The Companies Spending the Most on AI Are Also Adding the Most Entry-Level Jobs
A joint paper from Ramp and Revelio Labs tracked 21,599 U.S. companies. Heavy AI spenders grew headcount 10.2% over 24 months, with entry level roles up 12%.
A joint paper from Ramp and Revelio Labs tracked 21,599 U.S. companies. Heavy AI spenders grew headcount 10.2% over 24 months, with entry level roles up 12%.
The companies with the heaviest AI bills are not laying people off. They are growing, and they are doing it at every rung of the ladder, including the entry-level one a new joint study says is most at risk from automation.
A paper published at the end of June by financial-operations platform Ramp and workforce-data firm Revelio Labs, "A New Look at AI's Impact on Jobs: Firm-Level AI Spending and Workforce Adjustment," tracked 21,599 U.S. companies by linking Ramp's corporate card and bill-pay data to Revelio's payroll records. Companies defined as "high-intensity adopters," the top third of per-employee AI spending in their first three months of paying for tools from vendors like OpenAI and Anthropic at roughly $33.67 per employee per month, grew headcount 10.2% over the 24 months that followed. The rest of the sample, where AI spending was $2.78 per employee per month, showed no statistically significant change in headcount, according to the paper and Ramp's accompanying letter.
Headcount for entry-level roles at high-intensity adopters grew 12% over the same 24 months, and the share of the workforce sitting at the entry level rose 1.15 percentage points relative to a control group of firms that had not yet started paying for AI tools. Low-intensity adopters did not gain entry-level share. They drifted slightly lower, the paper notes.
"The most striking piece is that entry-level workers at heavy AI adopters are growing in both absolute and relative terms," Ara Kharazian, who leads Ramp Economics Lab, told ZDNet. The pattern points at a mechanism the paper does not claim to have proven: companies that commit to AI may be selecting for and training a new kind of junior hire who can use the tools.
Heavy AI adopters were already larger, more engineering-heavy, and more than three times as likely to be venture-backed than the rest of the sample. Their median year-over-year headcount growth before they ever paid for an AI tool was 6.0%, against 1.6% for firms that never adopted, the paper notes. The 24-month post-adoption comparison corrects for the timing of adoption, not for the kind of company that adopts in the first place.

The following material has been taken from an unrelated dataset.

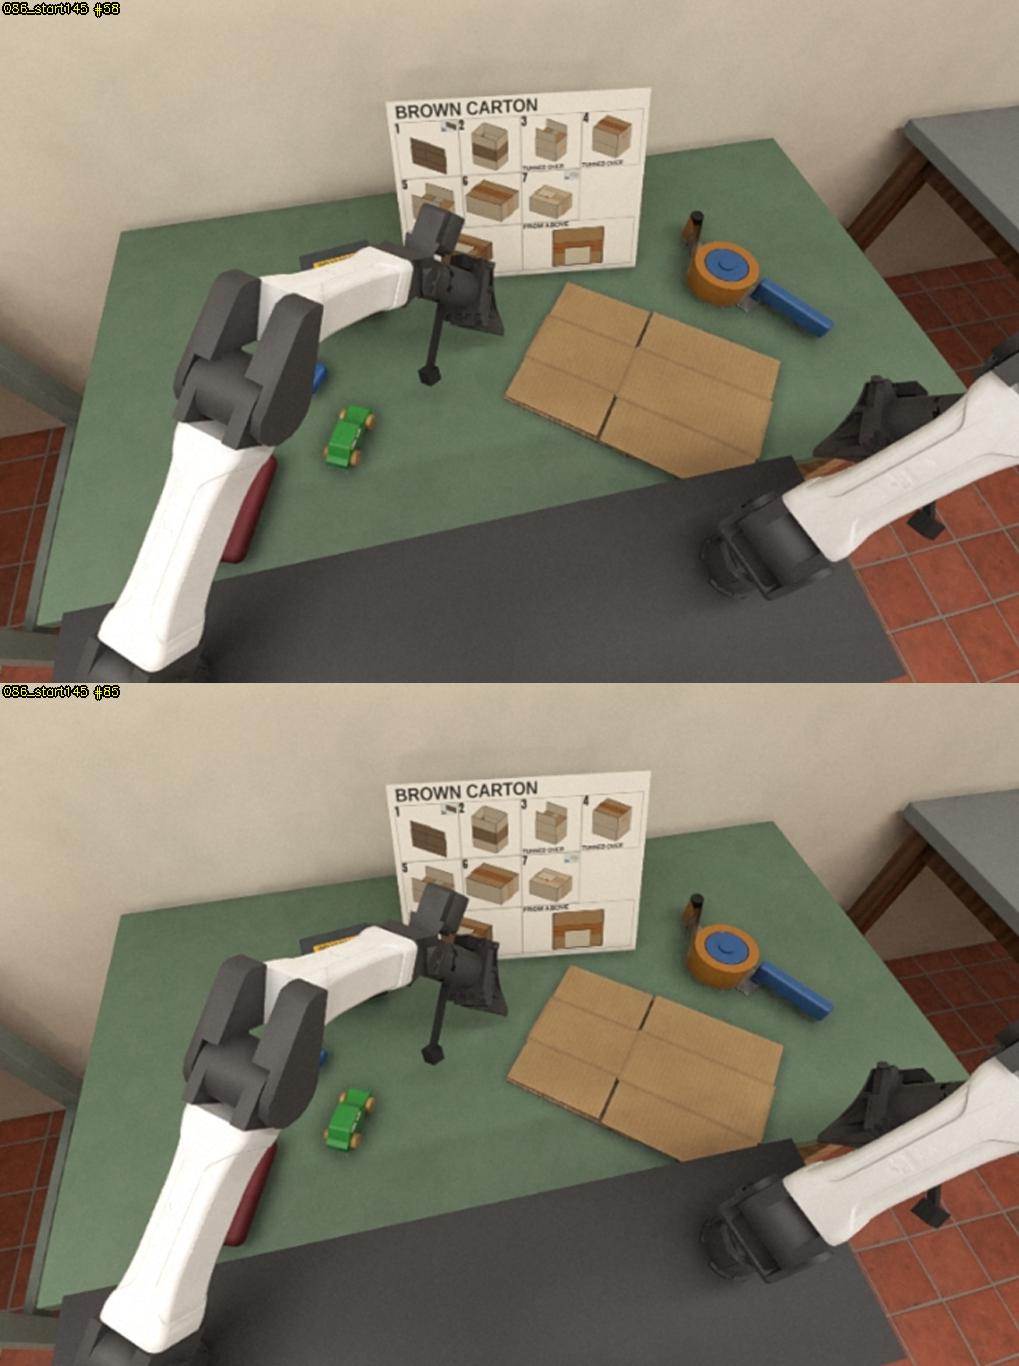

The 24-month window is short. The paper itself flags that it cannot resolve longer-horizon displacement effects. Ramp's Economics Letter adds a learning curve: headcount gains begin six to twelve months after adoption and compound from there. Whether they keep compounding past the two-year mark is the open question the data set cannot yet answer.
By the end of 2025, roughly a quarter of the sample met the threshold of three or more consecutive months of at least $100 a month in AI vendor purchases. The Information sector crossed 50% adoption. Finance and insurance, and professional and technical services, were close behind. Healthcare, construction, accommodation and food services, and arts and entertainment lagged, per the paper. Inside tech, California firms adopted more intensively than New York firms, and VC-backed companies of any sector were more likely to land in the high-intensity group than legacy tech firms.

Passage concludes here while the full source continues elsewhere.